Australia’s LNG export capacity increased from 2.6 billion cubic feet per day (Bcf/d) in 2011 to more than 11.4 Bcf/d in 2019. Australia’s DIIS forecasts that Australian LNG exports will grow to 10.8 Bcf/d by 2020–21 once the recently commissioned Wheatstone, Ichthys, and Prelude floating LNG (FLNG) projects ramp up to full production. Prelude FLNG, a barge located offshore in northwestern Australia, was the last of the eight new LNG export projects that came online in Australia in 2012 through 2018 as part of a major LNG capacity buildout.

Australia LNG export capacity

Source: U.S. Energy Information Administration, based on International Group of Liquefied Natural Gas Importers (GIIGNL), trade press
Note: Project’s online date reflects shipment of the first LNG cargo. North West Shelf Trains 1–2 have been in operation since 1989, Train 3 since 1992, Train 4 since 2004, and Train 5 since 2008.

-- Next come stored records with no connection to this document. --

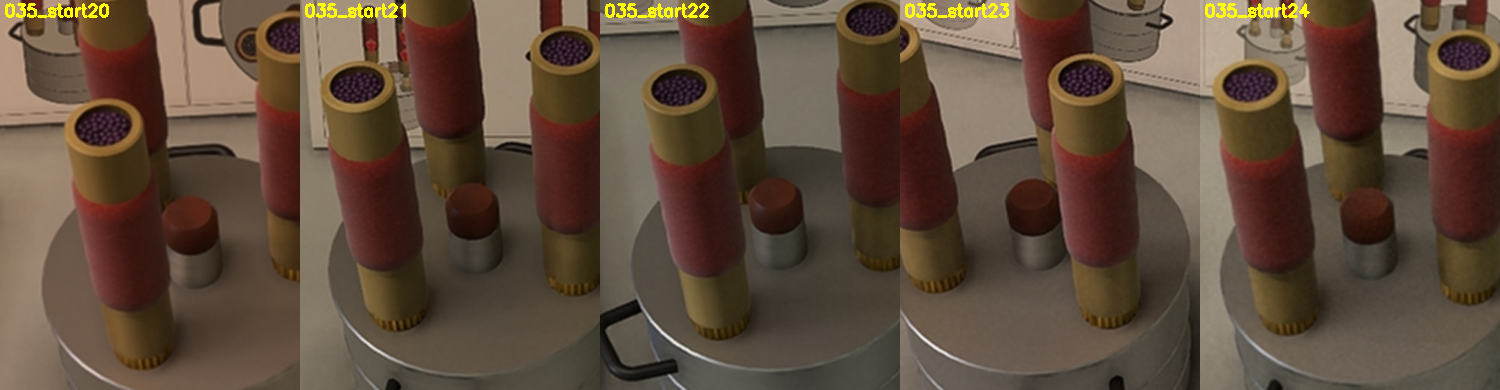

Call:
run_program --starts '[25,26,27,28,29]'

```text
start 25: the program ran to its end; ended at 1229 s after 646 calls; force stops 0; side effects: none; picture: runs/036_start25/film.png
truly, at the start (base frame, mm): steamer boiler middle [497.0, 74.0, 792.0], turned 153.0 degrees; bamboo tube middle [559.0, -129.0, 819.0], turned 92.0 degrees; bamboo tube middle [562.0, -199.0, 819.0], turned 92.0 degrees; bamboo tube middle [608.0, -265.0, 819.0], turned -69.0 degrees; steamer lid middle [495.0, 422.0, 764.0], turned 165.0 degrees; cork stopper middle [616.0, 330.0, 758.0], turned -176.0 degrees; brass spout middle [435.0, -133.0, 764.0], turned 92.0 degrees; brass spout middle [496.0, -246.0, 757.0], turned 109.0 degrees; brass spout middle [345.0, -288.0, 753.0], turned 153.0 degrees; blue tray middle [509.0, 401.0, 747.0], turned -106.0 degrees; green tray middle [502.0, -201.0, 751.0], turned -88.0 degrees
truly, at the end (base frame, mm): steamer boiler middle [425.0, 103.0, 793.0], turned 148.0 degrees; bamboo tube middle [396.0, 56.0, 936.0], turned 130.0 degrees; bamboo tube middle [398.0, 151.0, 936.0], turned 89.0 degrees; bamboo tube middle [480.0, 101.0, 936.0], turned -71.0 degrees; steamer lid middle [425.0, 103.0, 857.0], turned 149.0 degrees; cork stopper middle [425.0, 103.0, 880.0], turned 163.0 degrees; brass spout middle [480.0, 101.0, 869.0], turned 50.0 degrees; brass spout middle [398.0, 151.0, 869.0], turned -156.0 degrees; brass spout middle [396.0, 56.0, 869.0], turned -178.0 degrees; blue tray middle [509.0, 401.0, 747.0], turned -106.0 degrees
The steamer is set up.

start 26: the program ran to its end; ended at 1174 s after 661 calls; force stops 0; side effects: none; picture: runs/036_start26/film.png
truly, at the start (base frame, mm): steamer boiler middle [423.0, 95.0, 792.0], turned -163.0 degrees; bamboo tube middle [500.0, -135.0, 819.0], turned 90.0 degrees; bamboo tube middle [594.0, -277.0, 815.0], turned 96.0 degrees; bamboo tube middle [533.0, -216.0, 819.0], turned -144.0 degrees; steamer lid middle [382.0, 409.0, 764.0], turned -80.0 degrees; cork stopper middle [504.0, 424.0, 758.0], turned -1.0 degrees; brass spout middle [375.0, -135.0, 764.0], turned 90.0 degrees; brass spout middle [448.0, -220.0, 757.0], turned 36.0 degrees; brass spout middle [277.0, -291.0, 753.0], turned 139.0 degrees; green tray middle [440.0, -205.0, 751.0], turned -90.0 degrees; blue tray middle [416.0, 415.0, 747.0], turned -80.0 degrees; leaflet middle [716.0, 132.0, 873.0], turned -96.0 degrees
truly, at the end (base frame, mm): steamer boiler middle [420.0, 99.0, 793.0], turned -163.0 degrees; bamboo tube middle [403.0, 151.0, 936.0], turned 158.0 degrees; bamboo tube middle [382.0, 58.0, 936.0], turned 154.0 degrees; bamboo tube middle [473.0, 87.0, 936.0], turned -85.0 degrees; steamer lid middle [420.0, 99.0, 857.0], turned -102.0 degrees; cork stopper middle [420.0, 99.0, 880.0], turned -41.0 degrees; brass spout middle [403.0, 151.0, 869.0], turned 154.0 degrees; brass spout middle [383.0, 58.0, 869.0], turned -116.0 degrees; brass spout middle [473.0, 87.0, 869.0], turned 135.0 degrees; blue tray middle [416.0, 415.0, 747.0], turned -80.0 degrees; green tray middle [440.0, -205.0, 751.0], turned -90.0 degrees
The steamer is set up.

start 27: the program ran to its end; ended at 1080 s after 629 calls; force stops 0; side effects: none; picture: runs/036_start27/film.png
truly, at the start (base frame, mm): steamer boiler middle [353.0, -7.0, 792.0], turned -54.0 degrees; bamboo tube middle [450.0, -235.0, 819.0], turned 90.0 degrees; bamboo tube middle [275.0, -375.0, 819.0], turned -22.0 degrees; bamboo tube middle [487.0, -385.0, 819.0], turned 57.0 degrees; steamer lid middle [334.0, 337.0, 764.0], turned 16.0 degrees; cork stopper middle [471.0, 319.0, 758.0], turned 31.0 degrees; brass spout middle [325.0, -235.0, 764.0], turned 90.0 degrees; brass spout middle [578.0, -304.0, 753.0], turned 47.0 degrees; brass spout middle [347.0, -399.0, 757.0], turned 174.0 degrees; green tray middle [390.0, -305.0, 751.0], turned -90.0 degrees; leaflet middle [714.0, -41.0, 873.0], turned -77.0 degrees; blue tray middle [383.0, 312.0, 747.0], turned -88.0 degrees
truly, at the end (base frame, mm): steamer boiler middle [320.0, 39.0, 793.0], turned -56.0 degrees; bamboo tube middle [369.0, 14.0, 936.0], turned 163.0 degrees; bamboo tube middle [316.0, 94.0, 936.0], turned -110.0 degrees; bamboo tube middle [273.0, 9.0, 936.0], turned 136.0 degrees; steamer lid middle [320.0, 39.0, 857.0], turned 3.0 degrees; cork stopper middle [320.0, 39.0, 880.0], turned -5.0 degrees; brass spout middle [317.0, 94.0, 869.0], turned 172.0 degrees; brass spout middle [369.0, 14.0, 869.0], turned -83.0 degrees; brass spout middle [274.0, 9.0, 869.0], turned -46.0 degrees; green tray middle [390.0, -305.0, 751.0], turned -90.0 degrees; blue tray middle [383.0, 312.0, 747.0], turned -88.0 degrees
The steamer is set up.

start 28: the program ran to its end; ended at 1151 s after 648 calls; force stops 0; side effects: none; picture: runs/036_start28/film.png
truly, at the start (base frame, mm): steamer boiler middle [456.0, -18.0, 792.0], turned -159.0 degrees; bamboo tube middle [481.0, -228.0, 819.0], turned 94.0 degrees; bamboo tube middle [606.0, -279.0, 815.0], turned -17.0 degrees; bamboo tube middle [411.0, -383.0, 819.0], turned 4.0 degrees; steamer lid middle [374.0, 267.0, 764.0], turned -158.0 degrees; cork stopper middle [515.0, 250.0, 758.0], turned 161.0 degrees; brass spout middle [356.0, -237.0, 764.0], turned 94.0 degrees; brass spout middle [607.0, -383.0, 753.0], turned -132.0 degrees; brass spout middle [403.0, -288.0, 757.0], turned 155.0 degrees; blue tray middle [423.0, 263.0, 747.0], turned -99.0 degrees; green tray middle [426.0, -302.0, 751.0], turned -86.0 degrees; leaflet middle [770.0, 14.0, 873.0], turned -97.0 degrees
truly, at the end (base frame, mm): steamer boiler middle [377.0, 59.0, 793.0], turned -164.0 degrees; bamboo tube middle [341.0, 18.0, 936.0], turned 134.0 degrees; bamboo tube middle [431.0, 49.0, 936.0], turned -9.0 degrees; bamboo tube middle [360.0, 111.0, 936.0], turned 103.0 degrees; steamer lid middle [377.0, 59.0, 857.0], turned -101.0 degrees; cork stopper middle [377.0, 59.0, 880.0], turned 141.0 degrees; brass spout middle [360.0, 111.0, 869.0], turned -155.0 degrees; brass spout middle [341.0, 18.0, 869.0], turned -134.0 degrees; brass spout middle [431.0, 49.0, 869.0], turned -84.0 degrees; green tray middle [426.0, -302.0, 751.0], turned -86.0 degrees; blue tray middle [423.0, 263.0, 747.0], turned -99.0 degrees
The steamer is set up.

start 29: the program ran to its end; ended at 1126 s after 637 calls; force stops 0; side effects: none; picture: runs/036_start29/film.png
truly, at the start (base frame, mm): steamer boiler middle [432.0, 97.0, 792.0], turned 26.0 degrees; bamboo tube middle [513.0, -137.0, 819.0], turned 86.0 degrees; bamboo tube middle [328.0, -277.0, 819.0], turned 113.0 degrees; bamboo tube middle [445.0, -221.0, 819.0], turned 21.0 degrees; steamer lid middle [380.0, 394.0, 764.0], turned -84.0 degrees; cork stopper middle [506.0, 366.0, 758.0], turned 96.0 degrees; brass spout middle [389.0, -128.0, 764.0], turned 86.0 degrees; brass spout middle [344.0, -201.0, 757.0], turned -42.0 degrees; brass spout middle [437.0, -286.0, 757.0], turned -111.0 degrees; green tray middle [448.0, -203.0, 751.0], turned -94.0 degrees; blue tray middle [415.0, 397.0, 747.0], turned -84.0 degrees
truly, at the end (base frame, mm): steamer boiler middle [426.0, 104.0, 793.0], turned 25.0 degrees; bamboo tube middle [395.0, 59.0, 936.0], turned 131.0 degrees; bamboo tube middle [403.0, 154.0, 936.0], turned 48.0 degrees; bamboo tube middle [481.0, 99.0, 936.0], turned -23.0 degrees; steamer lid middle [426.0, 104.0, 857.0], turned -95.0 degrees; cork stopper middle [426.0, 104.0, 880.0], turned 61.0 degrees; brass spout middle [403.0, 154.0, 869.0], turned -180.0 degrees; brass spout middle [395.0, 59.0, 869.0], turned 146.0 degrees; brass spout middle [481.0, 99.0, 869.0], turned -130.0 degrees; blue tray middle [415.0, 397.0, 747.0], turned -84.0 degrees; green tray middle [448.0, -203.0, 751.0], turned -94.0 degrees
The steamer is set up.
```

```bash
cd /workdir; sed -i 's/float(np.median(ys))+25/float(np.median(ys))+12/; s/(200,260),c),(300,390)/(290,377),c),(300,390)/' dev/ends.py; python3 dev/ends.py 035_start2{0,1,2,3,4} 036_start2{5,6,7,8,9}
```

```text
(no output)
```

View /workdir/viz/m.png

Starting in 2012, five LNG export projects were developed in northwestern Australia: onshore projects Pluto, Gorgon, Wheatstone, and Ichthys, and the offshore Prelude FLNG. The total LNG export capacity in northwestern Australia is now 8.1 Bcf/d. In eastern Australia, three LNG export projects were completed in 2015 and 2016 on Curtis Island in Queensland—Queensland Curtis, Gladstone, and Australia Pacific—with a combined nameplate capacity of 3.4 Bcf/d. All three projects in eastern Australia use natural gas from coalbed methane as a feedstock to produce LNG.

Australia LNG projects

Source: U.S. Energy Information Administration

Most of Australia’s LNG is exported under long-term contracts to three countries: Japan, China, and South Korea. An increasing share of Australia’s LNG exports in recent years has been sent to China to serve its growing natural gas demand. The remaining volumes were almost entirely exported to other countries in Asia, with occasional small volumes exported to destinations outside of Asia.

Australia LNG exports by destination country

Source: U.S. Energy Information Administration, based on International Group of Liquefied Natural Gas Importers (GIIGNL)

For several years, Australia’s natural gas markets in eastern states have been experiencing natural gas shortages and increasing prices because coal-bed methane production at some LNG export facilities in Queensland has not been meeting LNG export commitments. During these shortfalls, project developers have been supplementing their own production with natural gas purchased from the domestic market. The Australian government implemented several initiatives to address domestic natural gas production shortages in eastern states.

Several private companies proposed to develop LNG import terminals in southeastern Australia. Of the five proposed LNG import projects, Port Kembla LNG (proposed import capacity of 0.3 Bcf/d) is in the most advanced stage, having secured the necessary siting permits and an offtake contract with Australian customers. If built, the Port Kembla project will use the floating storage and regasification unit (FSRU) Höegh Galleon starting in January 2021.